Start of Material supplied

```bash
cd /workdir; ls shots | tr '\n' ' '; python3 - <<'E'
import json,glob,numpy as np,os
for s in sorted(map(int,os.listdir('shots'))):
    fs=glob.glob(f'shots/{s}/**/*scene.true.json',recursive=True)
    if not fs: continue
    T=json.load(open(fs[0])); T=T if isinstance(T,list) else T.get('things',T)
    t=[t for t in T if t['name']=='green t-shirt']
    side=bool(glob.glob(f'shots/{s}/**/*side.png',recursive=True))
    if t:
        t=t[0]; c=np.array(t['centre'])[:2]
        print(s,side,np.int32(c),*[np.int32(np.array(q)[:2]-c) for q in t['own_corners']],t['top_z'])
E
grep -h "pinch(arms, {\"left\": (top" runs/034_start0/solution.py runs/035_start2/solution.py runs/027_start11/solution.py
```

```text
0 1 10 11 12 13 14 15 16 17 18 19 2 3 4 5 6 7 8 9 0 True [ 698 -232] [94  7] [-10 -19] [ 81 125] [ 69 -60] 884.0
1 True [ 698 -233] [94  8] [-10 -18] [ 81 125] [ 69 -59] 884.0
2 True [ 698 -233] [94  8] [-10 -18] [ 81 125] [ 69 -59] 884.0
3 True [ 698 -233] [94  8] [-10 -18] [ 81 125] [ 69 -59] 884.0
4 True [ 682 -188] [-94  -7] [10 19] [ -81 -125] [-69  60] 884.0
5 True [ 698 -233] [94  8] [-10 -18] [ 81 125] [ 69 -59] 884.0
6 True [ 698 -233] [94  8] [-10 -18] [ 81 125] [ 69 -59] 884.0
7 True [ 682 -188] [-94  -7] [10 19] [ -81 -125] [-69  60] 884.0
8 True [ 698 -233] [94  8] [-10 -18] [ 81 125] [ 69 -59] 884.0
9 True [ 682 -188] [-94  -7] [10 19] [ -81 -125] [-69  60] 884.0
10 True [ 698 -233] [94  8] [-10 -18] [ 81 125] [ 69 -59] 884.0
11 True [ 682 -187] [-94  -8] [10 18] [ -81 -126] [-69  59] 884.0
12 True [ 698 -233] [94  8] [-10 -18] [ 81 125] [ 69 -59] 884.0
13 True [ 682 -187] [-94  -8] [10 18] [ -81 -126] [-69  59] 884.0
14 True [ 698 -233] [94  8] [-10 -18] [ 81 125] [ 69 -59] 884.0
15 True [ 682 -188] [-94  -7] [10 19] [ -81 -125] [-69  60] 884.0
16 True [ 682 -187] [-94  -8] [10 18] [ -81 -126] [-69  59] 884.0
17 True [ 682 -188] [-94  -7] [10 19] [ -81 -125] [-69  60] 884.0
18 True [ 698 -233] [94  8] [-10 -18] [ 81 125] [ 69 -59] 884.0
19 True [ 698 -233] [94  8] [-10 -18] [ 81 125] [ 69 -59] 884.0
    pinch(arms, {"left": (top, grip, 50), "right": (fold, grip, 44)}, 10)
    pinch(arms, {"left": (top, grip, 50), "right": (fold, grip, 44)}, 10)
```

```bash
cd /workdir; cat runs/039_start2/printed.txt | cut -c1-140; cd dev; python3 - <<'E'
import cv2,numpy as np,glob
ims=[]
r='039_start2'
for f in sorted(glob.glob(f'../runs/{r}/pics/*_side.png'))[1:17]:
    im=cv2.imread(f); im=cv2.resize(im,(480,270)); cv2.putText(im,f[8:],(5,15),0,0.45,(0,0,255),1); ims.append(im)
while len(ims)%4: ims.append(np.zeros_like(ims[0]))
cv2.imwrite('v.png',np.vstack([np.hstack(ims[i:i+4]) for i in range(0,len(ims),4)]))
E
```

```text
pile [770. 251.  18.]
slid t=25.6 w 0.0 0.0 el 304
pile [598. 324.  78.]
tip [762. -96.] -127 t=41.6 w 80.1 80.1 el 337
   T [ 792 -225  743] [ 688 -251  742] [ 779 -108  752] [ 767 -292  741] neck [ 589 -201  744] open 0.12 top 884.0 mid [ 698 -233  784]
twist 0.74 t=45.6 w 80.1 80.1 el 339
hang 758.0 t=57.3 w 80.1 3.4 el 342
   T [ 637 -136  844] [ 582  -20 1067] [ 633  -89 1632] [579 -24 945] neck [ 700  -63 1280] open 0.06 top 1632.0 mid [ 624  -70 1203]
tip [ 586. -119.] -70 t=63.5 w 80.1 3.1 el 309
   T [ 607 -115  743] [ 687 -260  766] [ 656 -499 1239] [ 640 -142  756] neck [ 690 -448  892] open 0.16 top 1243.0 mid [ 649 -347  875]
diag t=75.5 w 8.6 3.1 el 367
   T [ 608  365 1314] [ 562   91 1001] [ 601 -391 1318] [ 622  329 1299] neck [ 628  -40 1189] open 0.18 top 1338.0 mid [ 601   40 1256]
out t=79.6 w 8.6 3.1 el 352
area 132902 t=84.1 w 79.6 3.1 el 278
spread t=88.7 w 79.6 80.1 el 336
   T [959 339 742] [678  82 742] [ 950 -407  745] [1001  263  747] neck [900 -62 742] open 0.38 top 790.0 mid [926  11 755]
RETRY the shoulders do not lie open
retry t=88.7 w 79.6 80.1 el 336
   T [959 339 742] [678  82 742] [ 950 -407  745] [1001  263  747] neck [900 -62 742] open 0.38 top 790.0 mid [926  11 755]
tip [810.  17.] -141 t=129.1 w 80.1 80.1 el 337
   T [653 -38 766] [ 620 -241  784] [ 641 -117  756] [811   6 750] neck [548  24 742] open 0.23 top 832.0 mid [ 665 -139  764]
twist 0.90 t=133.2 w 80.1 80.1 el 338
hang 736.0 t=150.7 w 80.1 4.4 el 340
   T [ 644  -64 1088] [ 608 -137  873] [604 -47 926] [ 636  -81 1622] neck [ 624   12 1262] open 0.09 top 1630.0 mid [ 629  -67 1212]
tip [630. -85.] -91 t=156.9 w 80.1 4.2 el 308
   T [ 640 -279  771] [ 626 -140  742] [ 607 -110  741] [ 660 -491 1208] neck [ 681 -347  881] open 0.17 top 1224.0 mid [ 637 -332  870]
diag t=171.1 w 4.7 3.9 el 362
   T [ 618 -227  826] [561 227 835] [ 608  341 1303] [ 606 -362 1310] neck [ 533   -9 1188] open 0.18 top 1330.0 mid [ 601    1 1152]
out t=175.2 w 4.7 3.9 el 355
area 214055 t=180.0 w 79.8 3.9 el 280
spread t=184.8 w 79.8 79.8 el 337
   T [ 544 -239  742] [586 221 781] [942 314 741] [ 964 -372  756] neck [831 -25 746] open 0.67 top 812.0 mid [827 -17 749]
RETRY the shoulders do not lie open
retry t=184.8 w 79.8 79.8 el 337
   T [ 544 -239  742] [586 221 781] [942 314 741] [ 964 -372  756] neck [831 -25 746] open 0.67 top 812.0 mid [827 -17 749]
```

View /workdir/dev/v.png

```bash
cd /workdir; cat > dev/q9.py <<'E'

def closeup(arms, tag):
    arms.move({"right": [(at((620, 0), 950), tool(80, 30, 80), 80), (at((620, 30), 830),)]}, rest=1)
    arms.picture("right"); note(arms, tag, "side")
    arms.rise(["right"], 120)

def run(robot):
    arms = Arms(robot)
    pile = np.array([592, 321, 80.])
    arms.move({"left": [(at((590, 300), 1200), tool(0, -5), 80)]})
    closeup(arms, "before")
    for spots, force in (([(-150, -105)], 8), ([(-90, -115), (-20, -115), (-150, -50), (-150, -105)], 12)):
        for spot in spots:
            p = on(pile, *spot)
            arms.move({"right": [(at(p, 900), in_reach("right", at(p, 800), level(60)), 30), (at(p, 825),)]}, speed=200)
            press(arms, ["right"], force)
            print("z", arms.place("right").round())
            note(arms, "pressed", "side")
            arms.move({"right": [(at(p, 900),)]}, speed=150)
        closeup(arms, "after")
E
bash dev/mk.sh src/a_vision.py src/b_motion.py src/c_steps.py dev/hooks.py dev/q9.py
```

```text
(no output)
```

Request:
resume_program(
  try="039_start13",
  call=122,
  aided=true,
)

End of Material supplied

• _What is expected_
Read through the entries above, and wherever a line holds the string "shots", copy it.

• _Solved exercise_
cd /workdir; ls shots | tr '\n' ' '; python3 - <<'E'
for s in sorted(map(int,os.listdir('shots'))):
    fs=glob.glob(f'shots/{s}/**/*scene.true.json',recursive=True)
    side=bool(glob.glob(f'shots/{s}/**/*side.png',recursive=True))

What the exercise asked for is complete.